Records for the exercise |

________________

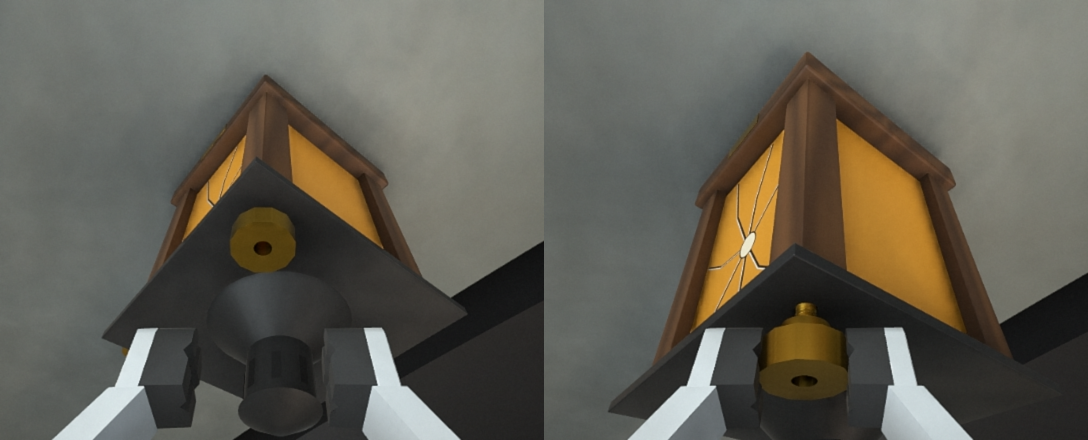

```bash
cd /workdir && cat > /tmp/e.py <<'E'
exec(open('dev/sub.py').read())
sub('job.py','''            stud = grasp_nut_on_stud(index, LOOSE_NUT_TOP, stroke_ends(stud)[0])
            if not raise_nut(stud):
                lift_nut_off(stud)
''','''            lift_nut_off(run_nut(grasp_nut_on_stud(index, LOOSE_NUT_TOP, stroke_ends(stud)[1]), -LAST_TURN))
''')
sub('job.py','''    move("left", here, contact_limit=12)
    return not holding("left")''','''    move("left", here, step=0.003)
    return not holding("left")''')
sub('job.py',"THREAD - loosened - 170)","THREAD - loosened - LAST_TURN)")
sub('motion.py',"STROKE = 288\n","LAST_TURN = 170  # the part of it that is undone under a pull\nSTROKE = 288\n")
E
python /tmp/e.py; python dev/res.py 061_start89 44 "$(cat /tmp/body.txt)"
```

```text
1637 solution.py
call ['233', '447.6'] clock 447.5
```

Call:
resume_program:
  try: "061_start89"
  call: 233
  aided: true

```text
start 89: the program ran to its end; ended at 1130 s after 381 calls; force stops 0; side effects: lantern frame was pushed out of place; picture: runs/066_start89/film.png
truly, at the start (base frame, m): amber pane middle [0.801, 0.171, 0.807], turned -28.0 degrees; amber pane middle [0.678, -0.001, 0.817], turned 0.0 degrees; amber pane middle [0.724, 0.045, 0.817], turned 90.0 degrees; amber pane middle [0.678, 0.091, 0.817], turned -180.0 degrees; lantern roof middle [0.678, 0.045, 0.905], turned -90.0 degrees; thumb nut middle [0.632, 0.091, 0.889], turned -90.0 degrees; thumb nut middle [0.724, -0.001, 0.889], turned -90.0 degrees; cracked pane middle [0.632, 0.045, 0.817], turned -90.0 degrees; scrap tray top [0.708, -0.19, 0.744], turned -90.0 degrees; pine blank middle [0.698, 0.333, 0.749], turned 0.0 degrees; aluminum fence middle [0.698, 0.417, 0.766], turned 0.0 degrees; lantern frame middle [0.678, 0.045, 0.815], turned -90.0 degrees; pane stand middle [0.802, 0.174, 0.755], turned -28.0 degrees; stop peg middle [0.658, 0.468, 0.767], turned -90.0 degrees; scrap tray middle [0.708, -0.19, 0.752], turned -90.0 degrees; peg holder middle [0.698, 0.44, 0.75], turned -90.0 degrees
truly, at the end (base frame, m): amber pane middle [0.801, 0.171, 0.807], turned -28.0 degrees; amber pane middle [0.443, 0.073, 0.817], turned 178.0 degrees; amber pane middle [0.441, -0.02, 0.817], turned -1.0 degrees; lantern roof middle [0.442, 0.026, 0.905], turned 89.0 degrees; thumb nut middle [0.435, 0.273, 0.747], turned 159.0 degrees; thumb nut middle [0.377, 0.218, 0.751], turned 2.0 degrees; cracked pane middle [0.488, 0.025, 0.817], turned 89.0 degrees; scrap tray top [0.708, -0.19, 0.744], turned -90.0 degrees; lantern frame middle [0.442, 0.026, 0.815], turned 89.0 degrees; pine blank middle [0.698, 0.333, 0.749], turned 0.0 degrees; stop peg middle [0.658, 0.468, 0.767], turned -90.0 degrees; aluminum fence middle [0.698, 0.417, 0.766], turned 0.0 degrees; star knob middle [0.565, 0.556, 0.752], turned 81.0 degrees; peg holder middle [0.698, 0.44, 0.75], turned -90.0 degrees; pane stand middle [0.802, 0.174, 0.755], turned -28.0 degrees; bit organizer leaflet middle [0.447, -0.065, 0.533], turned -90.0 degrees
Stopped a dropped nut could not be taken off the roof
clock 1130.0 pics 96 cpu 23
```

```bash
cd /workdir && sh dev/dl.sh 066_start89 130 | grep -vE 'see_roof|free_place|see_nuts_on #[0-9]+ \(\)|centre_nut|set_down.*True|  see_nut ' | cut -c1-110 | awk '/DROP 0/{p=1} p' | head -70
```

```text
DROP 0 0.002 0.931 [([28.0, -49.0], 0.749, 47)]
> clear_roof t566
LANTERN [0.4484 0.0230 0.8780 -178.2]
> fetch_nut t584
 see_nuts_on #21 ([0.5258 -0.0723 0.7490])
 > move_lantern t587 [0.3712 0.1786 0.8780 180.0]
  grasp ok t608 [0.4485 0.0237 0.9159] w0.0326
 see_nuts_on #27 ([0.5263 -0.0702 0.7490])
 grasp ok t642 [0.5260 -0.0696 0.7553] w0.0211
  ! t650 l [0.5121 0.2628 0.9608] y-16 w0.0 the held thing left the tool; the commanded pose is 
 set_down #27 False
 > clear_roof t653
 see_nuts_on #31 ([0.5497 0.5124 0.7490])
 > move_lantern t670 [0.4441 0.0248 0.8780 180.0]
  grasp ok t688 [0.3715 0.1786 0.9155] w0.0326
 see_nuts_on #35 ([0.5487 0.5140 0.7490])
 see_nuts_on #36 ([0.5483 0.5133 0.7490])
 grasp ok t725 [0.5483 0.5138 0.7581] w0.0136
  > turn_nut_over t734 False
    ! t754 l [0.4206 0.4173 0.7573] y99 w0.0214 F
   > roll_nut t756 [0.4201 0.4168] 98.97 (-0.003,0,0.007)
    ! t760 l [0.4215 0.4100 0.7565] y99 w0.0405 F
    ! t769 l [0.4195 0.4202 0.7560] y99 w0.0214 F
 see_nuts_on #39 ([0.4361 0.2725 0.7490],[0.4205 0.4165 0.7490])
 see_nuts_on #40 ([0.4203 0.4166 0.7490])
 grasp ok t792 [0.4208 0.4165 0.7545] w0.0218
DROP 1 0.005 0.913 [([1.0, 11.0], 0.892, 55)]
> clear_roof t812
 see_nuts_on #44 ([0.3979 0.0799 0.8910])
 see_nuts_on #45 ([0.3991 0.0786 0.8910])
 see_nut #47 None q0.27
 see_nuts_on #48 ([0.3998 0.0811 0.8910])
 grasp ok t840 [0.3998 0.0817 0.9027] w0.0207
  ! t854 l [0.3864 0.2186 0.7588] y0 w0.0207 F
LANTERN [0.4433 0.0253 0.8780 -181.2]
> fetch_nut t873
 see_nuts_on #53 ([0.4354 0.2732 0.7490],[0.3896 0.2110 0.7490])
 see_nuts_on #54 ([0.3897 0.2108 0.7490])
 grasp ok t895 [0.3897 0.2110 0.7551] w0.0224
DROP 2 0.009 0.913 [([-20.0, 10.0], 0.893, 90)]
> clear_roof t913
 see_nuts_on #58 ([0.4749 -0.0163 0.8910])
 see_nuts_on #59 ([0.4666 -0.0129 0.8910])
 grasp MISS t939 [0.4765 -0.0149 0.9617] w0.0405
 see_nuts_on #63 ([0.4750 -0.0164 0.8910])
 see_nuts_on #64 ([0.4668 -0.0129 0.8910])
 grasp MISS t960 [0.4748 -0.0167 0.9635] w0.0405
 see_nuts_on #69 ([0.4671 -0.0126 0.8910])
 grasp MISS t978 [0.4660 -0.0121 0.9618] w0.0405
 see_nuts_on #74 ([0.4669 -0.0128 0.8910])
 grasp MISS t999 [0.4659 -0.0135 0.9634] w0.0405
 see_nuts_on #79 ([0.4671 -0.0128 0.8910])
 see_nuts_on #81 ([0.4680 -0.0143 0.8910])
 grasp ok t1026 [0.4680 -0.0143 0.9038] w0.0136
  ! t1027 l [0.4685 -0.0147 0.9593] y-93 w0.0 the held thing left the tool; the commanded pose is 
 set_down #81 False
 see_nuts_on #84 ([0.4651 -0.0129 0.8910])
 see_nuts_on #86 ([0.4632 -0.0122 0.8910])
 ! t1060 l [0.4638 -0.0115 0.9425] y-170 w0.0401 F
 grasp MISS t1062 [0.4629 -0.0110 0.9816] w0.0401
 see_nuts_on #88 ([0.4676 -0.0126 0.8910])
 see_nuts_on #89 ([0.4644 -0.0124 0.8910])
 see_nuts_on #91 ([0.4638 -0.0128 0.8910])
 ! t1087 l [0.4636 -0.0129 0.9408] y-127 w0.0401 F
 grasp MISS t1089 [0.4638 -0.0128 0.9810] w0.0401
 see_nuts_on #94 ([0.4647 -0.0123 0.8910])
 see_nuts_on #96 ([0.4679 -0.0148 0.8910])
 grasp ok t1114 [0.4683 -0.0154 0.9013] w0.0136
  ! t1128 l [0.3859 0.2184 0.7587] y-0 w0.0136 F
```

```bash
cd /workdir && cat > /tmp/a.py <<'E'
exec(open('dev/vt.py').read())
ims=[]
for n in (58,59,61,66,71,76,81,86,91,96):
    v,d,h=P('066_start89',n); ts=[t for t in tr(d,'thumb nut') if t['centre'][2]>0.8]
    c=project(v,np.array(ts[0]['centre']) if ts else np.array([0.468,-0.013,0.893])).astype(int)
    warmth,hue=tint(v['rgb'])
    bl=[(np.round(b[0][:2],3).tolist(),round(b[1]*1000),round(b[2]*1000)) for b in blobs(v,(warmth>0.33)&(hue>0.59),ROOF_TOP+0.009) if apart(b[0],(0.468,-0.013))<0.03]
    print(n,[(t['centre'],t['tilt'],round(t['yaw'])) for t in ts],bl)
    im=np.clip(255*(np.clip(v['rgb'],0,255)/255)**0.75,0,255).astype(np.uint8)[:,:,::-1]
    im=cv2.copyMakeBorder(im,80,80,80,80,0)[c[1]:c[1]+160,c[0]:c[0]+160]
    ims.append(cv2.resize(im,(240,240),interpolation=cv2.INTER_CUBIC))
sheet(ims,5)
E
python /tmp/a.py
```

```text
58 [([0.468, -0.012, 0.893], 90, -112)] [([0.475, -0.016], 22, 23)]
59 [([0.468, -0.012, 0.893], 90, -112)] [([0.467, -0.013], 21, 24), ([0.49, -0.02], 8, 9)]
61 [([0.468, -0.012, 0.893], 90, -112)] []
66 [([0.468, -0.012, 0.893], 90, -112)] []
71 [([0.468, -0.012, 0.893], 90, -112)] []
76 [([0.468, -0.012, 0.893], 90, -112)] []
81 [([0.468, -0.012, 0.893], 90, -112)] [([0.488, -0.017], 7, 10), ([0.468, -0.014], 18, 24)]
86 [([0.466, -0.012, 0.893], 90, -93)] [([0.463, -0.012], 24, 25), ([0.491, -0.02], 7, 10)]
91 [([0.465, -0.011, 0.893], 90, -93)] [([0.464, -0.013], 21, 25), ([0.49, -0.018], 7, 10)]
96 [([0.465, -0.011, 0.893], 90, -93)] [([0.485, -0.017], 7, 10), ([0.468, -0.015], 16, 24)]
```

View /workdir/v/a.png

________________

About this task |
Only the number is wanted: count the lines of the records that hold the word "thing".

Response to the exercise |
2